À bord de la plate-forme AW159 Wildcat, le LMM Martlet permettra également aux opérateurs d'engager des cibles aériennes telles que des UAV et d'autres hélicoptères maritimes. 
Les lanceurs sont montés sur l'AW159 via la nouvelle aile Leonardo Weapon, développée dans les installations de conception et de fabrication de la société à Yeovil et testée pour la première fois l'année dernière. L'aile de l'arme peut transporter soit dix Martlet, soit deux missiles Sea Venom et génère une portance supplémentaire pour l'hélicoptère en vol vers l'avant, réduisant ainsi les sollicitations du rotor principal.
 

Le Leonardo AW159 « Wildcat » :

L’AW159 « Wildcat » (HMA2 au seinde la Royal Navy ) est prévu pour remplacer les Lynx de première génération, ce nouvel hélicoptère multirôle de six tonnes, est commandé à 62 exemplaires par le ministère britannique de la Défense.

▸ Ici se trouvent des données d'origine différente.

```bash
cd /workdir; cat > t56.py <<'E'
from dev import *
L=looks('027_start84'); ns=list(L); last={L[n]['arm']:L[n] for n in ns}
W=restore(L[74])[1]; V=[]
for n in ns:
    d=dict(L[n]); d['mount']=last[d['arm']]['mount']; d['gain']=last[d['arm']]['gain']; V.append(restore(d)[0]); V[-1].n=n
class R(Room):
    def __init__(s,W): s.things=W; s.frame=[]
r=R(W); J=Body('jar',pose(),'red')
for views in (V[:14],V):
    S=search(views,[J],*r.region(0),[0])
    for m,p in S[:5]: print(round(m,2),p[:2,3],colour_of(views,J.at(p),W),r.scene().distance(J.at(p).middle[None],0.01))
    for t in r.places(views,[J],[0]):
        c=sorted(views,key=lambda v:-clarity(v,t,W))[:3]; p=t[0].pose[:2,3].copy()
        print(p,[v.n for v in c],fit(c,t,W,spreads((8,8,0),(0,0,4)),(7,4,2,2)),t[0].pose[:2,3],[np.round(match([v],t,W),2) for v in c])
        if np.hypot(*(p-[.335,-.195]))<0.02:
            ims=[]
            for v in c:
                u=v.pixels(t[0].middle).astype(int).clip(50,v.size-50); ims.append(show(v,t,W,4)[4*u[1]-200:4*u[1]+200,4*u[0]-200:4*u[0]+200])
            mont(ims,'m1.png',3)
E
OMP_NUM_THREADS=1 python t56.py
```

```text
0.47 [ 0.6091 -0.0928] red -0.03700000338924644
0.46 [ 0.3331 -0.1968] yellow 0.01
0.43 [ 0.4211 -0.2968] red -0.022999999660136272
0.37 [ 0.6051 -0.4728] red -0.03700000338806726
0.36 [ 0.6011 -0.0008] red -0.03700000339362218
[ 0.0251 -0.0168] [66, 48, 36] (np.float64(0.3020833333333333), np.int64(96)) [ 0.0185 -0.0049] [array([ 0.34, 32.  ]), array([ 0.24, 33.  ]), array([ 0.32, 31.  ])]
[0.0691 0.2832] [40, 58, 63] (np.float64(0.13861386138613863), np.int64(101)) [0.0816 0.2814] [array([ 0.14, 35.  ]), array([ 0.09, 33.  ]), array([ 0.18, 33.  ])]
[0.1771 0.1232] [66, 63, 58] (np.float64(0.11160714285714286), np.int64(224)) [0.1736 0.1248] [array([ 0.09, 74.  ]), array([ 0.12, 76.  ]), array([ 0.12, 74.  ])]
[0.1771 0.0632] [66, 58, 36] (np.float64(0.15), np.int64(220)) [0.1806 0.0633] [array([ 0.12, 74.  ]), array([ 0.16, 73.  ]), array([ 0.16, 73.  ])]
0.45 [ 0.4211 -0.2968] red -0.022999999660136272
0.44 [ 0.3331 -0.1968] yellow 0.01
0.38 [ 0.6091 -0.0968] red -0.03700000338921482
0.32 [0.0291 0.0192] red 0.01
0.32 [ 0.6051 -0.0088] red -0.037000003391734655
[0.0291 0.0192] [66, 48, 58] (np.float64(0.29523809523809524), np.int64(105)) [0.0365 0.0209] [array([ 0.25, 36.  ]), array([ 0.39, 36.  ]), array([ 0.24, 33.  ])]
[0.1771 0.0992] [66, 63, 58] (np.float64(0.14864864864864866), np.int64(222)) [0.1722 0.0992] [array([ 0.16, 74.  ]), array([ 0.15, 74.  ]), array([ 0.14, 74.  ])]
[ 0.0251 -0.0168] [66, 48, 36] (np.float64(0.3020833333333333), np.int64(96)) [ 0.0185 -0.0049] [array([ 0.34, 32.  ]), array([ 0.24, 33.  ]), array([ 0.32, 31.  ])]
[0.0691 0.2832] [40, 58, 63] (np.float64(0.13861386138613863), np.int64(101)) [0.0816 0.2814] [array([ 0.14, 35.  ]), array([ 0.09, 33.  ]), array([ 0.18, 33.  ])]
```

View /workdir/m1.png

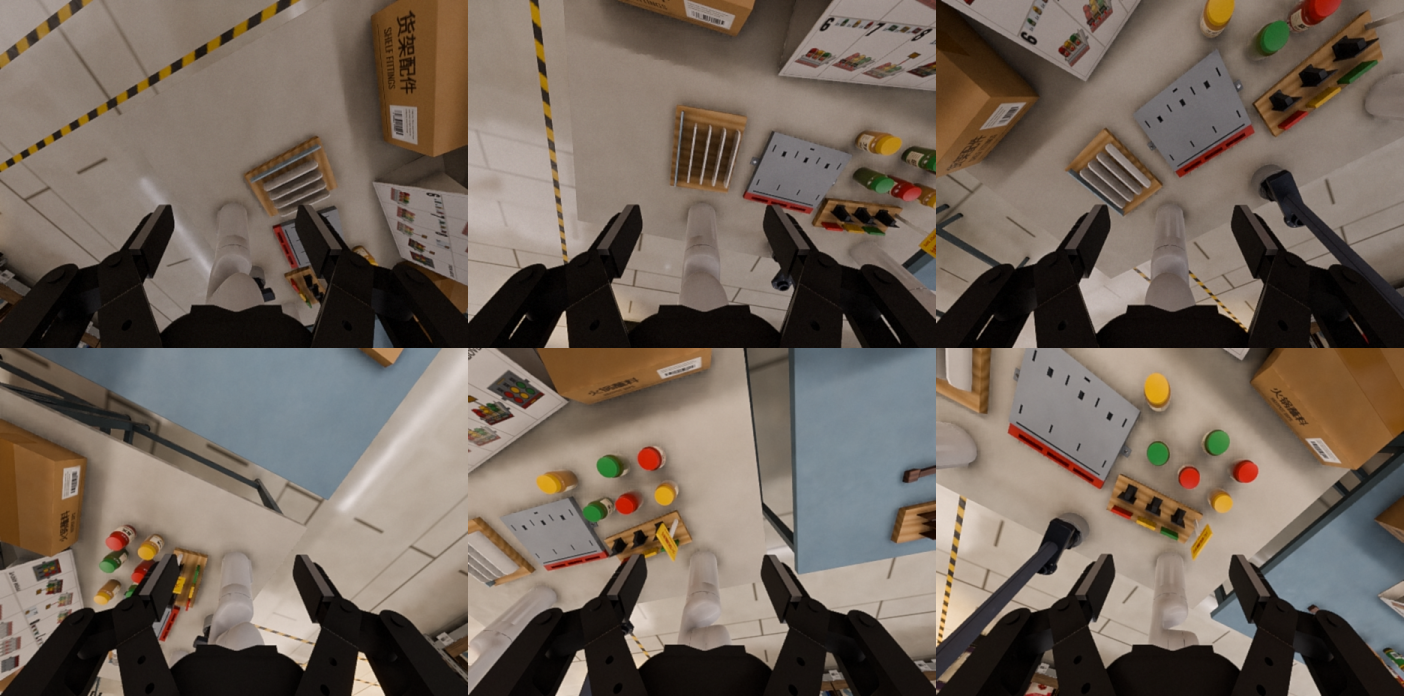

Le premier a été livré à la fin de 2011. Doté de deux turbines Rolls-Royce Honeywell CTS800 de nouvelles générations capables d’offrir 12 % de puissance supplémentaire, face aux anciens modèles. Le poste de pilotage comprend un système entièrement intégré d’affichage, utilisant quatre écrans 10x8 pouces. Les capteurs disposés dans le nez comportent une imagerie TV/IR couplé avec un désignateur laser. La version maritime dispose d’un radar Selex-ES Galileo 7400E actif sur 360 degrés. L'AW159 intègre un système d'alerte de missiles, des détecteurs d'alerte radar et un système de distribution des contre-mesures. En outre, il dispose d’une palette complète en matière d’armement soit : des mitrailleuses, torpilles, grenades sous-marine.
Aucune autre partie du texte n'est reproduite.